As an architect, he designed (and also engineered) elegant, modern houses at Sea Ranch and Willits, which emphasized panoramic views of nature and functioned visually as graceful extensions of their environments. He also designed business buildings such as the Oak Barrel Winery, and numerous additions and modifications to old and historic buildings, in which he challenged himself to preserve their venerable character. He taught courses in structural design and building technology as a lecturer at Stanford and UC Berkeley, and later taught a seminar on the structural impact of insects and decay in wood structures at UC Berkeley.
In the second half of his career, he served numerous times as an expert witness, giving testimony in court in situations in which developers had subverted safety standards and built shoddy homes. He also served on committees revising building codes for increased earthquake safety. Earthquake and fire safety were always paramount in his work, and he was known to recommend the shutting down of businesses and schools if he deemed them unsafe. He was also very generous with his expertise, and could often be found on the phone, giving free information and advice to people who had found his name in the phone book. When asked why he just spent two or three hours giving away what most people charged money for, he would say, “They couldn’t have afforded my rates!” After the disastrous Loma Prieta earthquake in 1989, he volunteered his time helping to determine the safety of damaged homes in the Marina district of San Francisco.
Throughout his life, Gary enjoyed listening to old and new jazz, spending time in the Sierra Nevada mountains, and playing with the various cats who came through his life: Sam, Furtooth, Furburger, Fletcher, Charley, and Pepper. He and Alice made one trip to Europe, where they had a splendid time investigating the structural details of ancient cathedrals, and Gary was able to visit works designed by his hero, 15th-century architect and engineer, Filippo Brunelleschi.
Always a hard worker, Gary retired late in life. He and Alice then enjoyed their golden years together, doing the NYT crossword puzzle at lunch and reading books aloud to each other in the evenings –all of Proust, all of Shakespeare, the Bible, the Koran, and many others. After Alice Wirth Gray’s death on March 16, 2008, Gary grieved, but managed to get by alone in the house they once shared. He made a website for his wife’s poetry and wrote a memoir of his own, focusing on design issues. He continued to enjoy visits with his many wonderful neighbors on his daily walks with his beloved cat, Charley. In 2016, suffering from dementia, he moved to Palo Alto to be closer to his daughters and then moved to a nursing home for the final year of his life.

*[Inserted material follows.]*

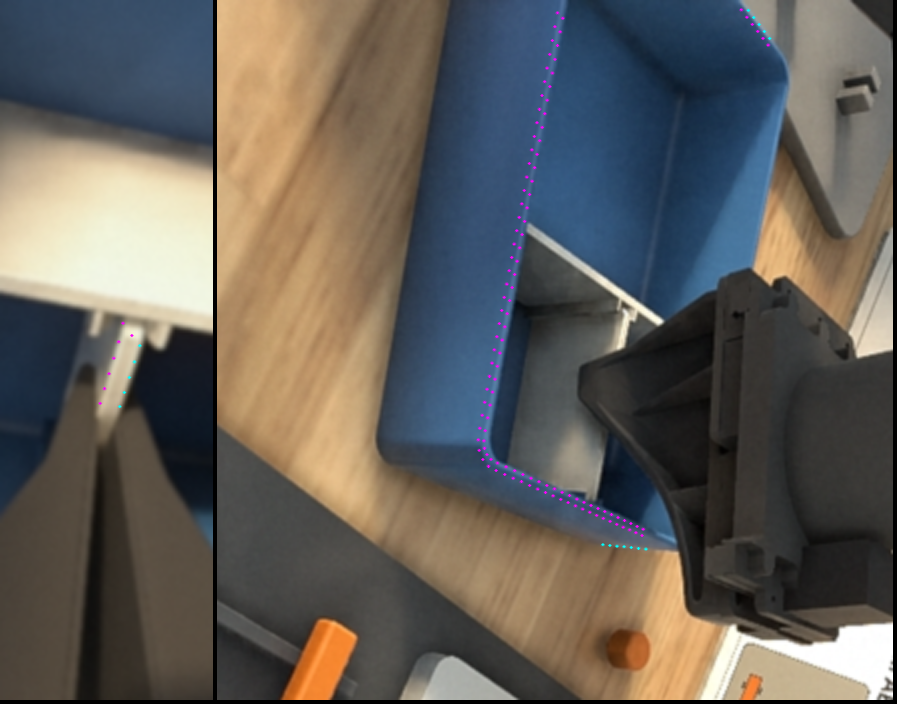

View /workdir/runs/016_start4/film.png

Gary is survived by his daughter Mary Louise Gray Baker (and husband Wendell Baker), his daughter Lizzy Kate Gray (and husband G. William Domhoff), and his two grandchildren, Clara Elizabeth Baker and Raymond Gareth Baker. He is also survived by his sister, Katherine Gray-Hawes, niece Gabriella Fernandez-Cozano, and nephews Louis Wirth Marvick, Andrew Bolton Marvick, Carlos Fernandez-Gray, Miguel Fernandez, and Andrés Fernandez, as well as many grand-nieces and grand-nephews.
A memorial gathering in celebration of Gary’s life was held in Berkeley on August 25, 2018. Professionally, Gary will be remembered as a creative designer who strove for beauty—but with safety as the bottom line. Personally, we will remember him as a man utterly devoted to his wife; a man who was consistently kind, always ready to laugh, and always delighted by cats and children.